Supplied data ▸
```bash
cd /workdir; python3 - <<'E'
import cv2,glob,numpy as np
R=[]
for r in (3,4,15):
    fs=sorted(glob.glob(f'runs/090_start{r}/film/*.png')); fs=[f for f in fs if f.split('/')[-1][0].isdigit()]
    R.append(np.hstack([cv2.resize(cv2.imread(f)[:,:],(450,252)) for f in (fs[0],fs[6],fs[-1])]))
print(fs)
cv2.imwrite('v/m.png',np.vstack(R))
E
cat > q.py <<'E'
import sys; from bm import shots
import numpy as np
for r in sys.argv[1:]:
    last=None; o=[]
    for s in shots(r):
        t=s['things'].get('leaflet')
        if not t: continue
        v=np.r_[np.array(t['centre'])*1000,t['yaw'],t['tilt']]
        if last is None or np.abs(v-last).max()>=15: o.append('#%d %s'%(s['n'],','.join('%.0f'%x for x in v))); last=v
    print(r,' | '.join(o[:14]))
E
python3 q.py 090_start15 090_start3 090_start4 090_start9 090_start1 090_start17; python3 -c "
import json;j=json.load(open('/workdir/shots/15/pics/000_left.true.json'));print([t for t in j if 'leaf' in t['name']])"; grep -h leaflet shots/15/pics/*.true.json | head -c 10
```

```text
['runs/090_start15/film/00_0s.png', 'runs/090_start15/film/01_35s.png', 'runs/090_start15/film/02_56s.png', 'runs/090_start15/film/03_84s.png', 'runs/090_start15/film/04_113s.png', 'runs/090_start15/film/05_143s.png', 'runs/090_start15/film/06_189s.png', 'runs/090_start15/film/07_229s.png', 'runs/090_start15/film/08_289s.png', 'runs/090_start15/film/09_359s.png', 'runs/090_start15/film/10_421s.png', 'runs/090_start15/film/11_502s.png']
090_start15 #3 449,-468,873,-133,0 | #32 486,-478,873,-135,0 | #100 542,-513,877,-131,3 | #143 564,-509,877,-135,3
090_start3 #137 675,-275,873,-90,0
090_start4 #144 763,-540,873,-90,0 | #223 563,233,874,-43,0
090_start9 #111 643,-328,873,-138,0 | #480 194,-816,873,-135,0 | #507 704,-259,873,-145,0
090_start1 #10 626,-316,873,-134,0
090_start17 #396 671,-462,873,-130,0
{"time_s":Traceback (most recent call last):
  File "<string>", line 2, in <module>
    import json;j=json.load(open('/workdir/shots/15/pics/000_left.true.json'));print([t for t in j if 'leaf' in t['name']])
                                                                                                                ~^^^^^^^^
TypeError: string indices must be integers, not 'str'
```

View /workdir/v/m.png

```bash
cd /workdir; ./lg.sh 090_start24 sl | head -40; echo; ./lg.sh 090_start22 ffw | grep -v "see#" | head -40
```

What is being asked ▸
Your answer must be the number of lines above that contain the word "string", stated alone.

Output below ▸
2